M0's infrastructure focus — building the settlement rails for institutional stablecoin issuance and redemption — addresses a gap that has become more apparent as major banks and payment networks have moved closer to launching their own stablecoin products. The complexity of regulatory compliance, cross-border settlement, and programmable money management at institutional scale requires purpose-built infrastructure that neither traditional banking systems nor consumer-oriented stablecoin protocols are optimized to provide.
The stablecoin market exceeded $310 billion in early 2026. The infrastructure layer servicing that market — custody, compliance, settlement, and yield routing — represents a multi-billion dollar revenue opportunity that M0 is positioning to capture.
The Inflection Point Pattern
What makes Pantera's April 2026 spotlight compelling as a document is not any individual company's metrics — it is the simultaneity of inflection across four companies operating in different but complementary segments of the crypto ecosystem. Figure in lending, Ondo in tokenized securities, Surf AI in crypto intelligence, and M0 in institutional stablecoin infrastructure represent four distinct layers of the same fundamental buildout: the translation of traditional financial infrastructure into programmable, on-chain equivalents.
For web3 startup accelerators and early-stage investors, this pattern provides a framework for evaluating current opportunities. The companies that will reach similar inflection points in 2027 and 2028 are being built today — and they share common characteristics with the April 2026 cohort: clear institutional demand, defensible infrastructure positions, and genuine on-chain settlement rather than blockchain as a marketing layer.
Conclusion
At W3X, we have followed each of these companies closely as part of our ongoing analysis of the crypto venture capital landscape. The April 2026 spotlight confirms that the web3 infrastructure buildout is producing real businesses with real revenue — and that the patient capital deployed by specialized crypto VC funds through multiple market cycles is beginning to generate the kind of public market and institutional validation that broader capital markets can evaluate and price.
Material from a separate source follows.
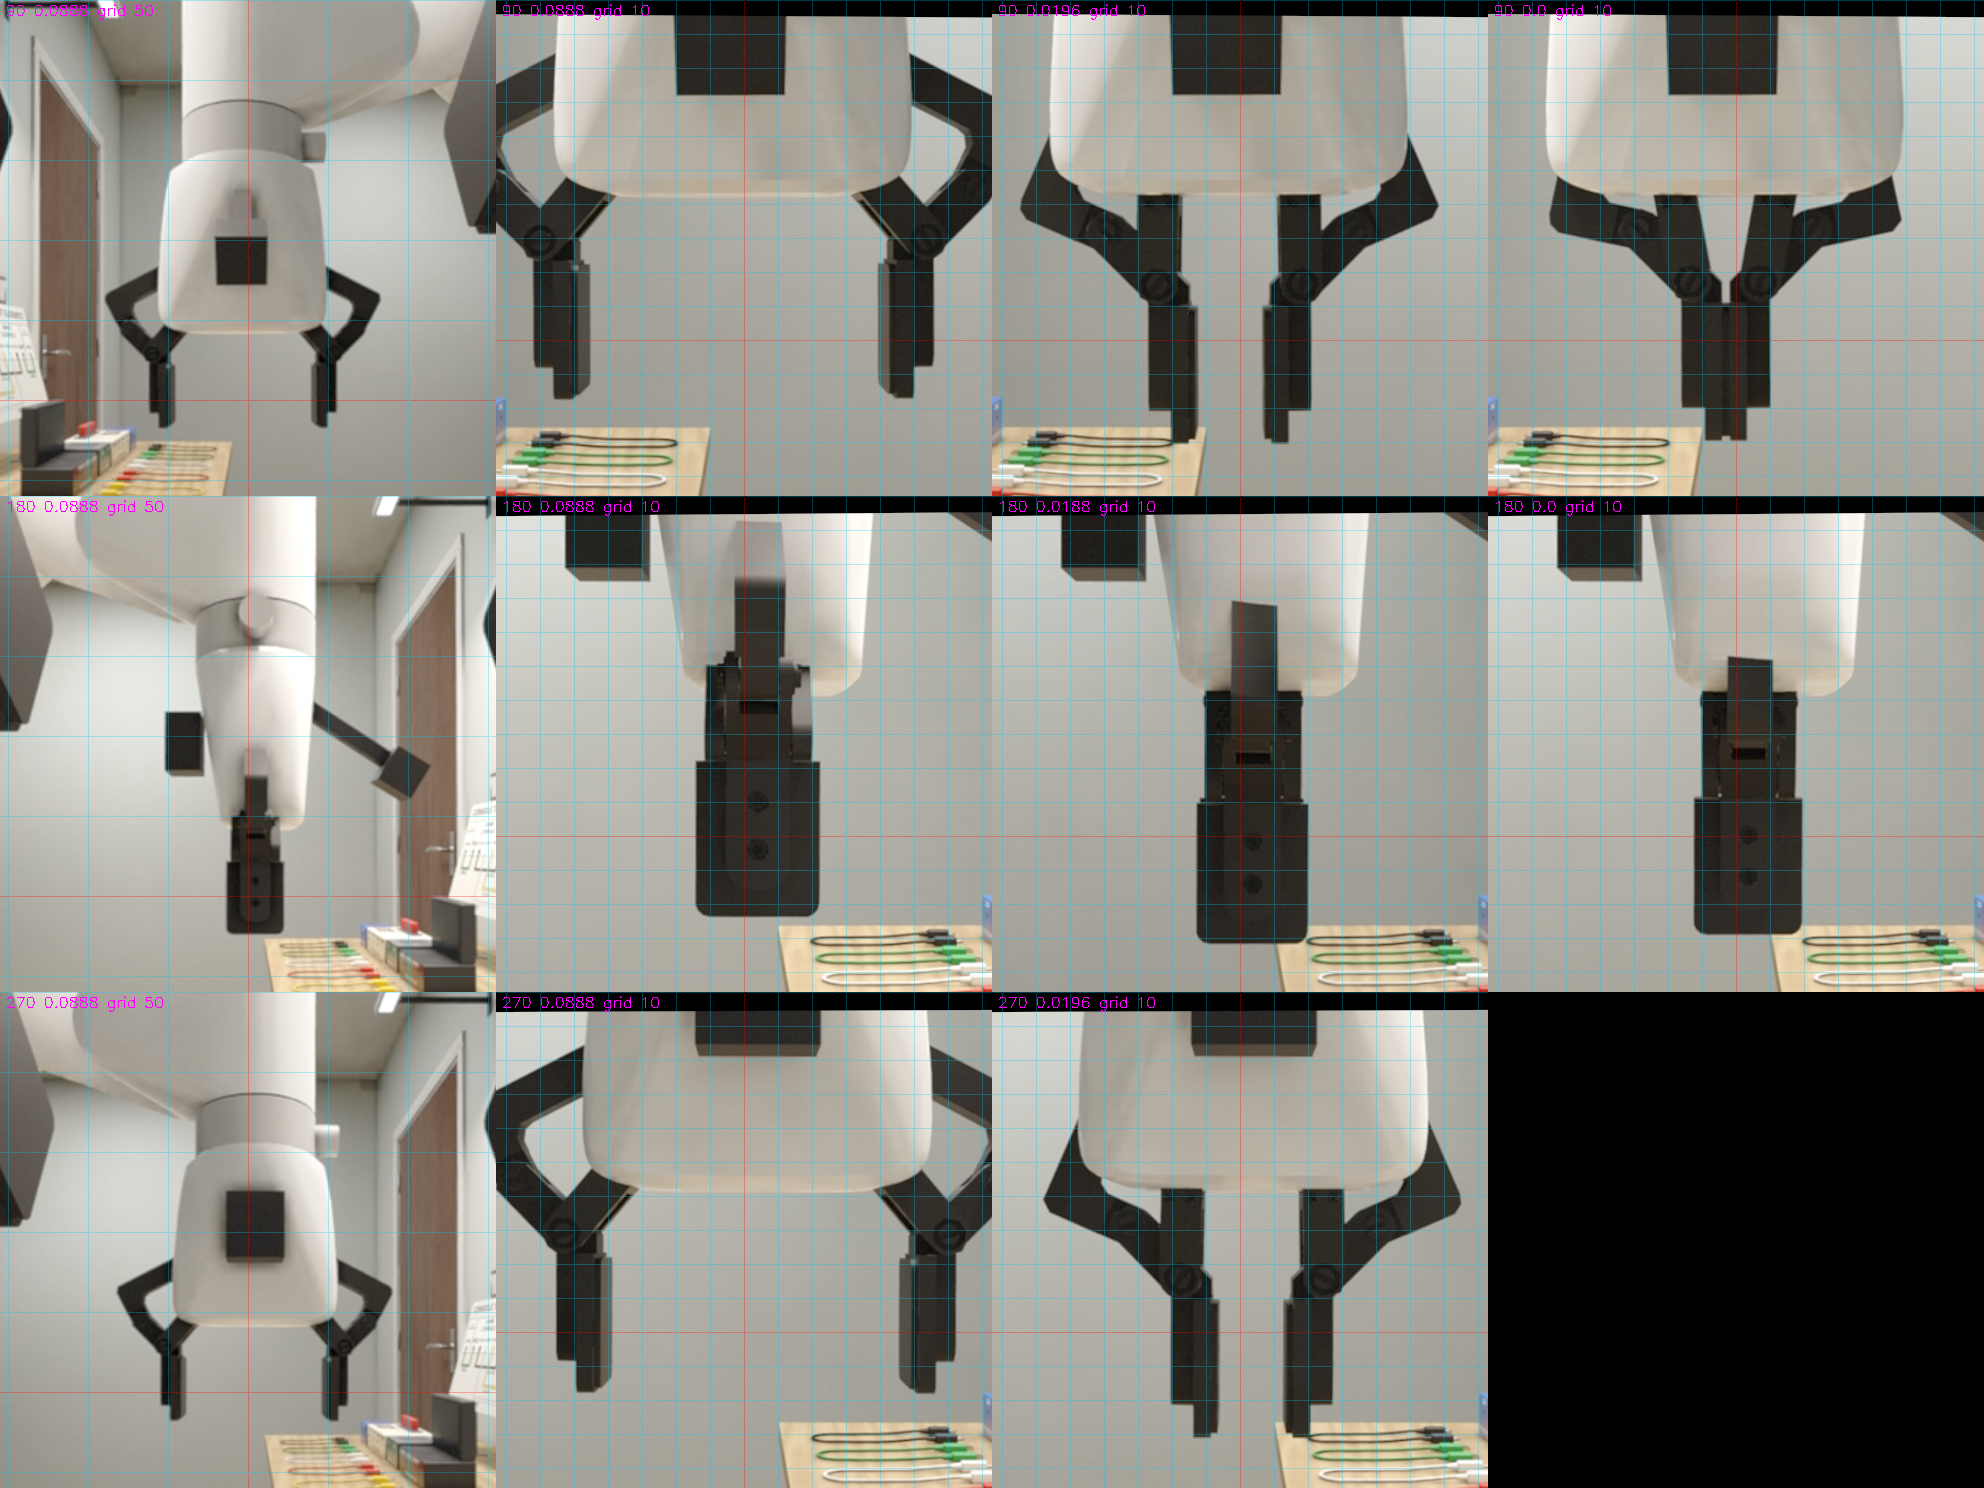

The inflection point that Pantera's portfolio highlights are not unique to Pantera's portfolio. They are visible across the ecosystem for any web3 incubator or investor paying close attention. The question for the next 18 months is not whether blockchain-native financial infrastructure will achieve scale — it already has. The question is which platforms, protocols, and application layers will capture the disproportionate share of the value being created.